O grande medo é de que as economias aqueçam demais, levando a uma aceleração muito rápida da inflação, especialmente nos Estados Unidos. Assim, o Federal Reserve, banco central americano, poderia se ver obrigado a remover os estímulos monetários antes do esperado, reduzindo ainda mais a demanda pelos títulos do Tesouro (dado que o próprio Fed é quem vem comprando boa parte dos títulos de longo prazo, com o objetivo de estimular a economia além das taxas de juros baixíssimas). O que causaria uma alta brusca das taxas, e uma consequente queda brusca nos preços desses títulos.

Inflação? No meio de uma crise?
Os contínuos pacotes de estímulo que o governo americano tem liberado durante a pandemia, aumentando a liquidez no mercado, somados à expectativa de reabertura da economia com as vacinas, deixaram os investidores alertas para uma maior inflação. A inflação é como salgadinho, impossível comer um só, podendo ganhar força e sair do controle.

E como isso afeta os investimentos?

Com a subida da taxa de juros de longo prazo, há preocupações de que ela se torne mais competitiva do que o rendimento de ações e leve investidores a migrarem para títulos de renda fixa onde serão melhor recompensados.

O gráfico abaixo mostra a diferença entre o earnings yield do S&P 500 e a taxa de juros do Tesouro americano de 10 anos. Com a subida deste último, essa diferença tem diminuído cada vez mais, ultrapassando a mínima de dois anos. Isso sugere que ações estão ficando menos atraentes do que a renda fixa.

E o mercado no Brasil?

À medida que a rentabilidade do Tesouro americano fica mais atraente, investidores globais podem sair não só da Bolsa americana, mas também da brasileira. Isso seria mais um motivo para os estrangeiros saírem do Brasil em meio ao aumento de riscos políticos por aqui.

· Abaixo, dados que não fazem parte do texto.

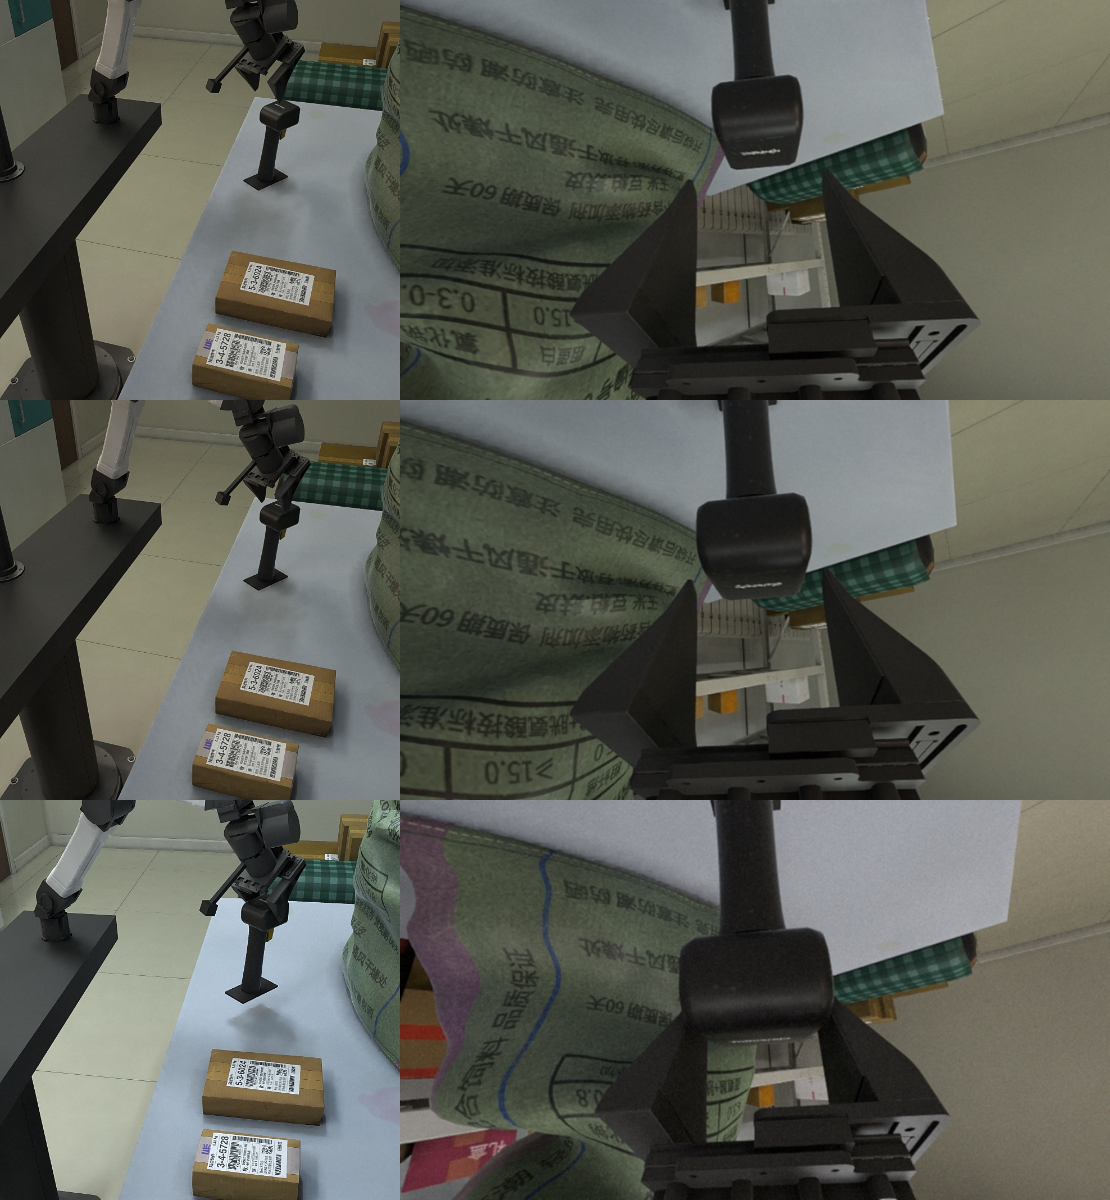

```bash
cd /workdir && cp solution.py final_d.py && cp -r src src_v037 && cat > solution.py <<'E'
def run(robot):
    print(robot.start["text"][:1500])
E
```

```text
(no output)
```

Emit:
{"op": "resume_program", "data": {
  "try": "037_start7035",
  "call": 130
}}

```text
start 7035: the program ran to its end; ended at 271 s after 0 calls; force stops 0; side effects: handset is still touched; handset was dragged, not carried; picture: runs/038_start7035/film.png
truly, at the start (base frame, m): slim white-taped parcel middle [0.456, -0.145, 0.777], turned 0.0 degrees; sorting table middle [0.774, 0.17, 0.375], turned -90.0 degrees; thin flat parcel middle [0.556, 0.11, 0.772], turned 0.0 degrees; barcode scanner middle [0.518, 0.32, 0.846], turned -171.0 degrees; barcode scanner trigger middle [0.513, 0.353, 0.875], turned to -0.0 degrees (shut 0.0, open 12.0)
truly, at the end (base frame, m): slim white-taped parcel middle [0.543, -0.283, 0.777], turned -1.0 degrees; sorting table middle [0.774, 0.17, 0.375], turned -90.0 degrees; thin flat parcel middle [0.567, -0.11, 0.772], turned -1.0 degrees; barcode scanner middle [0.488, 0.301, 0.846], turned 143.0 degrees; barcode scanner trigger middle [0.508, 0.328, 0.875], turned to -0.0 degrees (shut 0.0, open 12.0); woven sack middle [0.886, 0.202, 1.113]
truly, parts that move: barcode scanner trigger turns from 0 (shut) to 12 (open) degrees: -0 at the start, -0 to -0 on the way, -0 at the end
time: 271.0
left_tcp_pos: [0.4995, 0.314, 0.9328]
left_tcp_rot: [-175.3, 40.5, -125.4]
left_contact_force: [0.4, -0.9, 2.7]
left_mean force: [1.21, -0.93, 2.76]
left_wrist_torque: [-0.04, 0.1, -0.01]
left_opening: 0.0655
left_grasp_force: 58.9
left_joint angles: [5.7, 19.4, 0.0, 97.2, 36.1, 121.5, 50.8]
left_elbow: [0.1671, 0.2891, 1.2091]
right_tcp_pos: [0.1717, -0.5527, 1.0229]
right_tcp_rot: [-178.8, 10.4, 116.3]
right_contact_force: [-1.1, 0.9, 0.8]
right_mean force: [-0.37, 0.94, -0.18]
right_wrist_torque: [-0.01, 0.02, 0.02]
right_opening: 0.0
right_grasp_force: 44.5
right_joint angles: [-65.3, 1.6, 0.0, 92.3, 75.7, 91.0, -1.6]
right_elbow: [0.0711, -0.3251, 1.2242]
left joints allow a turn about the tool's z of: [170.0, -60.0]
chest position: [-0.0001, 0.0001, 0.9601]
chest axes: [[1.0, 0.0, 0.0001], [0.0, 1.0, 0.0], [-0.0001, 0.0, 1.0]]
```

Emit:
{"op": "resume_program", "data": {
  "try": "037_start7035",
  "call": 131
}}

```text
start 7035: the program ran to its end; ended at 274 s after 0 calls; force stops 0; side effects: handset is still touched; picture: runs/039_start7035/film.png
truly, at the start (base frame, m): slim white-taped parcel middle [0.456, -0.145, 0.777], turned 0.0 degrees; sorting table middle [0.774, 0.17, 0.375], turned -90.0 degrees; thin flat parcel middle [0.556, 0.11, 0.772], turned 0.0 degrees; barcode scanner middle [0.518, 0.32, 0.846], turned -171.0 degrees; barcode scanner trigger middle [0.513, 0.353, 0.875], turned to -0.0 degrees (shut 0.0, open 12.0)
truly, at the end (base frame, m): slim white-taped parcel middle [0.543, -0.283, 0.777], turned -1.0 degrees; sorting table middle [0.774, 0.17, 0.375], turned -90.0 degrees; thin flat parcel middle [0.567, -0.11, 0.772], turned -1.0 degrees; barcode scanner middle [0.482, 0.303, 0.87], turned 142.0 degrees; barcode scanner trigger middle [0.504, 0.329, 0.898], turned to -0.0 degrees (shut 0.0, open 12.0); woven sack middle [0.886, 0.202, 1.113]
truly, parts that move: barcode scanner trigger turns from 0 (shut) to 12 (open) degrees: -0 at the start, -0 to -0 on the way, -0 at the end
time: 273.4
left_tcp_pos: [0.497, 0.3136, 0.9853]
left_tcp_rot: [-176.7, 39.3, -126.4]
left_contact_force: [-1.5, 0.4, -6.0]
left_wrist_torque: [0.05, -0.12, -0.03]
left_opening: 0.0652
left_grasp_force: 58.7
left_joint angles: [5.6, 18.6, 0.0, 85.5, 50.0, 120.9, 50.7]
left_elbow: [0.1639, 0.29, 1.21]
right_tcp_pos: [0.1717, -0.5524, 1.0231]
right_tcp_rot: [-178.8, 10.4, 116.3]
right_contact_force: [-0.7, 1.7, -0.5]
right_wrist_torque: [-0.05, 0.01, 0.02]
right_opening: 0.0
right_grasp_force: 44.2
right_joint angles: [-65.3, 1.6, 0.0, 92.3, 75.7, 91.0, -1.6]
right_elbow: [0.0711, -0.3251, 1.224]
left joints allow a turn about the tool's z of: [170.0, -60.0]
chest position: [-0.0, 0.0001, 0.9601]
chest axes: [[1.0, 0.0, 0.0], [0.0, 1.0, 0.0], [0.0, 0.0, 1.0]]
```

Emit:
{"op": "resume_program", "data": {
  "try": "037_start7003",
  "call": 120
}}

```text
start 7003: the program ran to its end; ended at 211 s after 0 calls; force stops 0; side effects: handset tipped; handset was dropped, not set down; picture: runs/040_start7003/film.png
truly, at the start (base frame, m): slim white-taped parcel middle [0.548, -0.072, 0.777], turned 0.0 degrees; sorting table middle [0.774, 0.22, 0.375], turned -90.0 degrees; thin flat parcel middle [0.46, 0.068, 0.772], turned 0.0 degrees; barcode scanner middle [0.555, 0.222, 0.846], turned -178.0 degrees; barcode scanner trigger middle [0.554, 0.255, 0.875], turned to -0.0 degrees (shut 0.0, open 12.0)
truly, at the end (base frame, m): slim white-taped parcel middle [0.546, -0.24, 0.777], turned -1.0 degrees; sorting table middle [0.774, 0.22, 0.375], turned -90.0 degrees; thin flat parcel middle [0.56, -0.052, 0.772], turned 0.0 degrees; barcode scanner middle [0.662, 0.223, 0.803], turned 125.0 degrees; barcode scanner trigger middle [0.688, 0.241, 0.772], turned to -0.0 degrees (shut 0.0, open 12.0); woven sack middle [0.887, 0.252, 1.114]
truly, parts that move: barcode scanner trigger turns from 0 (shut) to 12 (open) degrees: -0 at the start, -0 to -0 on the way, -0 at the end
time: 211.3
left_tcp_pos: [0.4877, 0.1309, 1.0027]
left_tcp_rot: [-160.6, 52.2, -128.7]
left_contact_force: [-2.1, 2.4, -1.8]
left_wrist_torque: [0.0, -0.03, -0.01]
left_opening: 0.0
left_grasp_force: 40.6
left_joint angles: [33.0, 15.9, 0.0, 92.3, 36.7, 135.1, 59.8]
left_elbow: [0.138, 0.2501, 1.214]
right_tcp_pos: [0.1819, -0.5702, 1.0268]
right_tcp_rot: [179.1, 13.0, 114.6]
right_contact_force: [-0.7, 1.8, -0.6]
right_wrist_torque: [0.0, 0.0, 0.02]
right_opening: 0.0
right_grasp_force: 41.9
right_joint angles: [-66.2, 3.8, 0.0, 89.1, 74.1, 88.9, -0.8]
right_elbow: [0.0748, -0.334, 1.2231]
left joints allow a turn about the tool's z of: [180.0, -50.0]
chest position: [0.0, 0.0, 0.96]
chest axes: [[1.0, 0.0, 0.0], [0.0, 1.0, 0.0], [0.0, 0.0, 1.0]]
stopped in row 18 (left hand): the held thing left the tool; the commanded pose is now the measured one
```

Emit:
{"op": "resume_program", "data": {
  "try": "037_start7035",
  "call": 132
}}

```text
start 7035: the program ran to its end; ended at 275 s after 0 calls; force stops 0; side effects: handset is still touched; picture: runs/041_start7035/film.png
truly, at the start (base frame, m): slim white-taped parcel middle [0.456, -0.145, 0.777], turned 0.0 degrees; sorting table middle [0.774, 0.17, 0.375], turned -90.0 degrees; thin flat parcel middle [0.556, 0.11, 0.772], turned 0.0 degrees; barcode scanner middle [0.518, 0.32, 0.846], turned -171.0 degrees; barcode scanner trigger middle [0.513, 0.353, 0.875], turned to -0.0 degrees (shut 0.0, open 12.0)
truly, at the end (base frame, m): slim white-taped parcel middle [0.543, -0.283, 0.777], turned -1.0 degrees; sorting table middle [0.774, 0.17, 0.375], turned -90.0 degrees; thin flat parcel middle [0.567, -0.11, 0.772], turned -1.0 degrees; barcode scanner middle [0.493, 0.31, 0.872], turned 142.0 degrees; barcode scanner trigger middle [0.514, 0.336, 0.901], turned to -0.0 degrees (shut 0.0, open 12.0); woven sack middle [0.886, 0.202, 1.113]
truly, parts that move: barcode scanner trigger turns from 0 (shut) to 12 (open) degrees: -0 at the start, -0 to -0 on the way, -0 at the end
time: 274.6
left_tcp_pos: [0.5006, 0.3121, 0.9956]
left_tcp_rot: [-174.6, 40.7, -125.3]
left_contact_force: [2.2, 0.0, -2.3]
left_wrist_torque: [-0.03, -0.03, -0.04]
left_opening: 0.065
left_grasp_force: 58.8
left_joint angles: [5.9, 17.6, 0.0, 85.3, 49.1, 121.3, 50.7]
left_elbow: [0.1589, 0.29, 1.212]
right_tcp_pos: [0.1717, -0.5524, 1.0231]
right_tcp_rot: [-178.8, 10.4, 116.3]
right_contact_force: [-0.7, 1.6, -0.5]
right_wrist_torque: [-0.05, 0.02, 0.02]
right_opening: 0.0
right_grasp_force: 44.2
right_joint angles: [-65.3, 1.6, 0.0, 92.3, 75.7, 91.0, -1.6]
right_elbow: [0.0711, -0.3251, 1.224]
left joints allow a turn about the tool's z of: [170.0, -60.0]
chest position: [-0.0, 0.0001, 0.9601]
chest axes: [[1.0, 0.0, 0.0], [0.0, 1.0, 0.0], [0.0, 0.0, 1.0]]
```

Por enquanto, faz sentido a taxa de juros seguir em alta, refletindo uma recuperação econômica e o aumento de expectativas de inflação. Afinal, estamos saindo de uma pandemia, e os dados confirmam que os EUA estão saindo bastante fortalecidos dela. Além disso, a taxa do Tesouro de 10 anos continua em níveis abaixo da média histórica, sugerindo que ainda não precisamos nos preocupar – pelo menos no curto prazo.

Mas com tanto dinheiro novo entrando na economia norte-americana, e consequentemente no mundo (dado o grande envolvimento do país como exportador e importador), com certeza é (mais) um indicador para ficar de olho.

Por enquanto, continuamos com o nosso target para o Ibovespa em 135.000 pontos para o final do ano. Como mencionamos no Raio XP, a inflação é um dos principais riscos para ficar de olho, então seguiremos monitorando os próximos acontecimentos no mundo que podem afetar o Tesouro de 10 anos e os eventos que impactam a Bolsa por aqui.